Video Transcript

Danni Di Toro talks mental health with Beyond Blue about the gratitude mindset and dealing with setbacks


Brad McEwan: I'm here with Danni de Toro, Danni tell us why it's so important for people with a disability to speak about their mental health.

Danni Di Toro: I think it's important to start with the fact that there are 1 in 5 people in Australia that have a disability and we know from the research there's more mental health issues within that community. For me it's super important to speak about my mental health.

Brad McEwan: You mentioned these statistics there, how has mental health impacted on you?

Danni Di Toro: Mental health is, is all of it, isn't it? Like, you know we were born into a life and life is very challenging. For me, having an accident was its own real shift at 13. Being in a high elite level sport at such a young age, the perception was that I had it all under control.

I was doing Year 12. I was trying to get into a degree that required really high scores. I had just made my first Paralympic team in Barcelona in 92.

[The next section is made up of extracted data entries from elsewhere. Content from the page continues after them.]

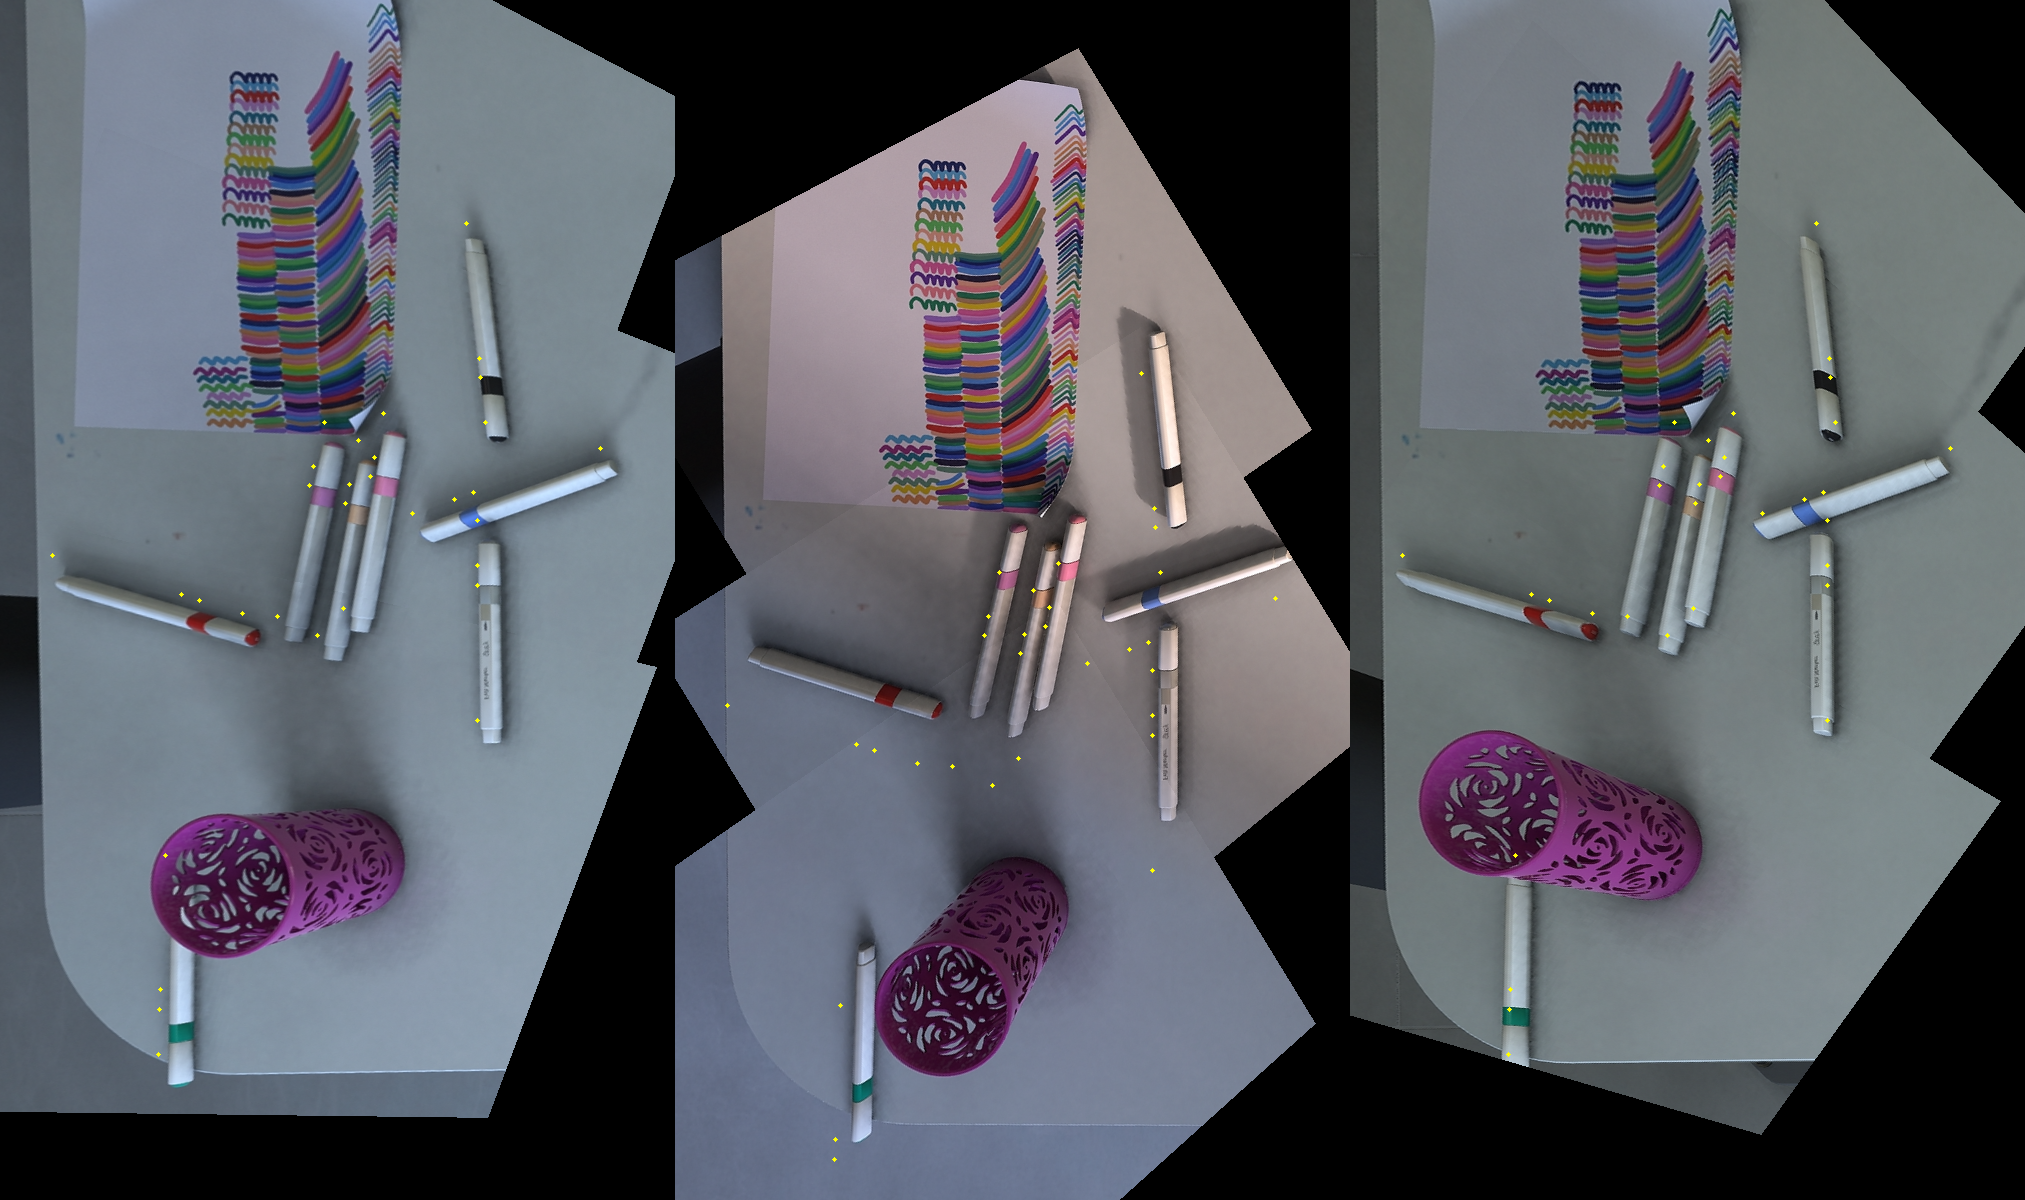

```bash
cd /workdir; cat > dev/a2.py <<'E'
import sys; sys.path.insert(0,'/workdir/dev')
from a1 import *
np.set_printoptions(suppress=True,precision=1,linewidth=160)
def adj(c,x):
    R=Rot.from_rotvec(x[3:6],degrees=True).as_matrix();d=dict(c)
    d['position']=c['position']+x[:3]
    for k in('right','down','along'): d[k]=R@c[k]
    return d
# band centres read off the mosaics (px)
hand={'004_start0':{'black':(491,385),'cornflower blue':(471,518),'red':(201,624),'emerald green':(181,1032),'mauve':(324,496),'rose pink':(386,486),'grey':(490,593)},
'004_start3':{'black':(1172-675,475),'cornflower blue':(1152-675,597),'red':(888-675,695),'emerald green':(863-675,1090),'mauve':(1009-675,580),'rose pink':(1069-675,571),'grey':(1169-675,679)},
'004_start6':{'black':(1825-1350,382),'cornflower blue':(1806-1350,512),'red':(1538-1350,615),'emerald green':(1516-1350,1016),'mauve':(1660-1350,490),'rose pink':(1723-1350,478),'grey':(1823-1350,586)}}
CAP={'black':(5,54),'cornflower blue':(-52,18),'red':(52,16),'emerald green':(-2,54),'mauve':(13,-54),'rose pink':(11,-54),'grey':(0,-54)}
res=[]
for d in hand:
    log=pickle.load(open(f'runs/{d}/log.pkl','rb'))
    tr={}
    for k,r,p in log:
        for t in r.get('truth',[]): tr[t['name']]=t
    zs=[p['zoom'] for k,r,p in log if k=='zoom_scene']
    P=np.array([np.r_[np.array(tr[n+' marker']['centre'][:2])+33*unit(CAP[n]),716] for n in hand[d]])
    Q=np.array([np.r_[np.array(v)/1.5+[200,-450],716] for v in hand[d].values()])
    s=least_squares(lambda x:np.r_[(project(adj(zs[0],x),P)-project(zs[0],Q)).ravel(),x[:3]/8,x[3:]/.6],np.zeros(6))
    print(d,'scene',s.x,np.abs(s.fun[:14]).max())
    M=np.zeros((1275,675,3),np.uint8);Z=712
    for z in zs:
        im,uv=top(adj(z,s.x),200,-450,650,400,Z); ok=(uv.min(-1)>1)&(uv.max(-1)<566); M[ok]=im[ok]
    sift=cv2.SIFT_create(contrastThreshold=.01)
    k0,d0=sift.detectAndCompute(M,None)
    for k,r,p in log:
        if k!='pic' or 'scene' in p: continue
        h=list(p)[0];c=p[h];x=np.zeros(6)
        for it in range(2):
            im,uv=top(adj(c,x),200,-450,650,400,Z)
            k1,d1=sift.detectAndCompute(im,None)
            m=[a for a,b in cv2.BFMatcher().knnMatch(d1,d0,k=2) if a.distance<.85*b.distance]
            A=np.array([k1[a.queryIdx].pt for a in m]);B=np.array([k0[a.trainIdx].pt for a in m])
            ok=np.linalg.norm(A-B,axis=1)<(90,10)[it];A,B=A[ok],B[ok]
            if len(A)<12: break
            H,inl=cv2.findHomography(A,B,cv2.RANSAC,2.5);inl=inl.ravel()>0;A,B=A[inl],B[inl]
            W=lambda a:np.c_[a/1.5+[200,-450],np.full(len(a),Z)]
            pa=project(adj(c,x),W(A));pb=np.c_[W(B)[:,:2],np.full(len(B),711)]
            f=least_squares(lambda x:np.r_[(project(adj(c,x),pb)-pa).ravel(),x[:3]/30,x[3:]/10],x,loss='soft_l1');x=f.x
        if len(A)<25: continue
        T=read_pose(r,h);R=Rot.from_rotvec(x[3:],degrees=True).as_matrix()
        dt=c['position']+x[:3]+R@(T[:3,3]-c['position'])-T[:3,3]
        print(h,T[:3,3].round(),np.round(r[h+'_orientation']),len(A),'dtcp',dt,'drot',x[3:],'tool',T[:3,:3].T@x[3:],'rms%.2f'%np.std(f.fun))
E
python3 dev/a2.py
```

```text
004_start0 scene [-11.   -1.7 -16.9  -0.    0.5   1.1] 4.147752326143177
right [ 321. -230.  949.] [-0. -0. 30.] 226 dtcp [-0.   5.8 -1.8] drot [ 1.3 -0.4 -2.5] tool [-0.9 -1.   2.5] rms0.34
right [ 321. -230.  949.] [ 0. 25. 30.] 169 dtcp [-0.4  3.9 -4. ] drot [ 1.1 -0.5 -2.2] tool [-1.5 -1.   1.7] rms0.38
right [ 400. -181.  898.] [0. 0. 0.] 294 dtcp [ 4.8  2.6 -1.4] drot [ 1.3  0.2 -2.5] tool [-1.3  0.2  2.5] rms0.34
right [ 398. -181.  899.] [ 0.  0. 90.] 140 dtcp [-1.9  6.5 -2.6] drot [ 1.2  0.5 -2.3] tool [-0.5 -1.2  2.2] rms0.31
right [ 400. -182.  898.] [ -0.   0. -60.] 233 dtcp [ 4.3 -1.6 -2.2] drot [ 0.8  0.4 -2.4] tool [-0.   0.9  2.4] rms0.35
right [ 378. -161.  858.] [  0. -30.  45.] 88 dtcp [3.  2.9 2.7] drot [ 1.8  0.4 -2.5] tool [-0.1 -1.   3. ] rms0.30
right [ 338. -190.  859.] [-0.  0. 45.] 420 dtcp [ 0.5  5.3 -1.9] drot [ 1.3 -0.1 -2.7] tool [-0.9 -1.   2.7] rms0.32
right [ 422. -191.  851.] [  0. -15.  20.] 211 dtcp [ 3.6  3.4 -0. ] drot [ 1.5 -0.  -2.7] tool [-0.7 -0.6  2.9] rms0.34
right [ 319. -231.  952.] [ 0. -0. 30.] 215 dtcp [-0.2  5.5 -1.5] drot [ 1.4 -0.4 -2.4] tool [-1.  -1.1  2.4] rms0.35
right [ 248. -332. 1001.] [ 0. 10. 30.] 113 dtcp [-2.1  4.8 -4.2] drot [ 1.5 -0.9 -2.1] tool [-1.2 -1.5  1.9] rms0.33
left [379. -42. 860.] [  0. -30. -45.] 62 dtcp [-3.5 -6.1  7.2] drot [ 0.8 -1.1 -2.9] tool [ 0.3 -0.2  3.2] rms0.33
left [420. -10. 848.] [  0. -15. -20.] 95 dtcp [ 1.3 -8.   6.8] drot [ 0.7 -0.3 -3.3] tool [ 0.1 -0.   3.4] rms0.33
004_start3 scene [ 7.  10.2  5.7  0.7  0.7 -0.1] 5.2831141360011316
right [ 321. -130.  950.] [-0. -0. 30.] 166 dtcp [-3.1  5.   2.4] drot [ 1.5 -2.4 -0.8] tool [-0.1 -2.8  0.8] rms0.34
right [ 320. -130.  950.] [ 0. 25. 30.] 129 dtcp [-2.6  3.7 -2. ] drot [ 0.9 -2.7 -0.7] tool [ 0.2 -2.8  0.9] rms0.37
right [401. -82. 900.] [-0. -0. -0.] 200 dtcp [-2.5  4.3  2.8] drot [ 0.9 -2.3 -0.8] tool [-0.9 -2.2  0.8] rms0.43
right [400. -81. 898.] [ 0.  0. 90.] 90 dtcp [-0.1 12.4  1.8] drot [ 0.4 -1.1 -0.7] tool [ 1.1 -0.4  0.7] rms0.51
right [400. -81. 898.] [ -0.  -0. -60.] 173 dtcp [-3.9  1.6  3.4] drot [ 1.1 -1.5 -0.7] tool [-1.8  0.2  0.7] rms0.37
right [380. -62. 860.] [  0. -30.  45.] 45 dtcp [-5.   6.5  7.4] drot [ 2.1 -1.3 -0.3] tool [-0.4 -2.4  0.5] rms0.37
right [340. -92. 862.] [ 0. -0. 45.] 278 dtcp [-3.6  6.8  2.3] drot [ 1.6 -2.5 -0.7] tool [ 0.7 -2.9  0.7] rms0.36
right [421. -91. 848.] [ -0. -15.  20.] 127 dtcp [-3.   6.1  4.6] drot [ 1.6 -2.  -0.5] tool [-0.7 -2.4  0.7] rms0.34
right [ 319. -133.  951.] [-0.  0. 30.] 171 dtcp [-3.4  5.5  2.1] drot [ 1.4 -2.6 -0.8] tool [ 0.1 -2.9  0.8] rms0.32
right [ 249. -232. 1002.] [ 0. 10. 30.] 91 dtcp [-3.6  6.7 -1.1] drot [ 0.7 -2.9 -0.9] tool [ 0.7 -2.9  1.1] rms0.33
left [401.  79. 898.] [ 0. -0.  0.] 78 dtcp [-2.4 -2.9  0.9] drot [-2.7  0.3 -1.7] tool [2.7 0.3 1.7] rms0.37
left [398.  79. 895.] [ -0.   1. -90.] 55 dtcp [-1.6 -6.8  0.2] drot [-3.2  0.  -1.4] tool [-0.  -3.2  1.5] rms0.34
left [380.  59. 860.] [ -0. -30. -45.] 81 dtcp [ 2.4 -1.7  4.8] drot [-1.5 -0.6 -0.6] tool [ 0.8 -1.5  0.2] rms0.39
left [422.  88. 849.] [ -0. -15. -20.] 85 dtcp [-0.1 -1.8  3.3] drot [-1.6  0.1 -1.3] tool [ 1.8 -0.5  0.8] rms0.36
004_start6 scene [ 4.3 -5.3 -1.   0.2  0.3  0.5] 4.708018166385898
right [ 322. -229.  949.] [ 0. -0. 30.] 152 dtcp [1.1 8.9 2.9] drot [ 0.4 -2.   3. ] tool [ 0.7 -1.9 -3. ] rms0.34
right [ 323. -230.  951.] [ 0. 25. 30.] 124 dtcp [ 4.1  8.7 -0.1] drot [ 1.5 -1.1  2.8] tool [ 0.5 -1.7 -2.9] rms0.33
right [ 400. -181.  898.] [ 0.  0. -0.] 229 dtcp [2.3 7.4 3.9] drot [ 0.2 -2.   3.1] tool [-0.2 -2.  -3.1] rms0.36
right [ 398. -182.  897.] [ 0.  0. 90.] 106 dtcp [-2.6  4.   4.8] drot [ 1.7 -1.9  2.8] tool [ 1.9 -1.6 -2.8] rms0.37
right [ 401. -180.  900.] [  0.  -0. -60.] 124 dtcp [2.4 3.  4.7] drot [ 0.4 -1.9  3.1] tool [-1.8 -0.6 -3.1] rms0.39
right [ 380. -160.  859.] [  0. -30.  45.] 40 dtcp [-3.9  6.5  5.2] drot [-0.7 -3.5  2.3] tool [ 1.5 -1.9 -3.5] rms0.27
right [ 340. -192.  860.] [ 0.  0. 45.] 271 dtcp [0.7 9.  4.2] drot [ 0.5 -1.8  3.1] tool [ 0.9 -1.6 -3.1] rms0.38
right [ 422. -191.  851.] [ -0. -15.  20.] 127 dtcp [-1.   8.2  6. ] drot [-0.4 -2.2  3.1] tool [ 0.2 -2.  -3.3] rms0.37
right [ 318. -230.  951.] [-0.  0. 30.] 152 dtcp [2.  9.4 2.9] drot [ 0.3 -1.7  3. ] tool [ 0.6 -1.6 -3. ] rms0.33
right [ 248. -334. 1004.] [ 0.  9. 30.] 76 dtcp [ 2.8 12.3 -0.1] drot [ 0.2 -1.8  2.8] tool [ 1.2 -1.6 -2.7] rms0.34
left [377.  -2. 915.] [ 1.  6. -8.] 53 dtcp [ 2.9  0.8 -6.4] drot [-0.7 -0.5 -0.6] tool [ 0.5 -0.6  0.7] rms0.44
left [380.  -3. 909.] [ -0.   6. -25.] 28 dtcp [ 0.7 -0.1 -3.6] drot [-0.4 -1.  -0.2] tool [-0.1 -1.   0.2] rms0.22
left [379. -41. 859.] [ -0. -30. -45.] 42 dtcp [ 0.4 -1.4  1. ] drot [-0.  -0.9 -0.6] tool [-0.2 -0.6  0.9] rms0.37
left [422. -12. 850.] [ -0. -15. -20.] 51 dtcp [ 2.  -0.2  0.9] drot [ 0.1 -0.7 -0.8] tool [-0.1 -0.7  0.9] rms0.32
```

There were incredible expectations on me. When you feel that you don't have a community around you where you feel like how you actually feel isn't being supported or validated and there isn't a support network for that. For me it got to a place where I felt there was incredible hopelessness and real helplessness and that's a really scary place to be.

I feel quite shocked about that because now I feel like life is really precious and I feel like I'm so grateful to have the life that I have.

Brad McEwan: Mental illness can creep up on you, can’t it?

Danni Di Toro: That's an experience that everyone can relate to in a way one way or another. We know community is the most protective force out there.

For me, it's about reaching out being a little bit vulnerable and putting yourself out there. You know, sometimes it's the first person you speak to isn't the best person to speak to and it's important to keep working until you find the right person who is prepared to take that journey with you.

Beyond Blue is a great example. Any of those help lines are really good examples of places that you can pick up a phone and speak to anyone you don't have to divulge all of that stuff that can put you at risk that some people can feel like they're at risk if they speak too much about what's going on in their mental health.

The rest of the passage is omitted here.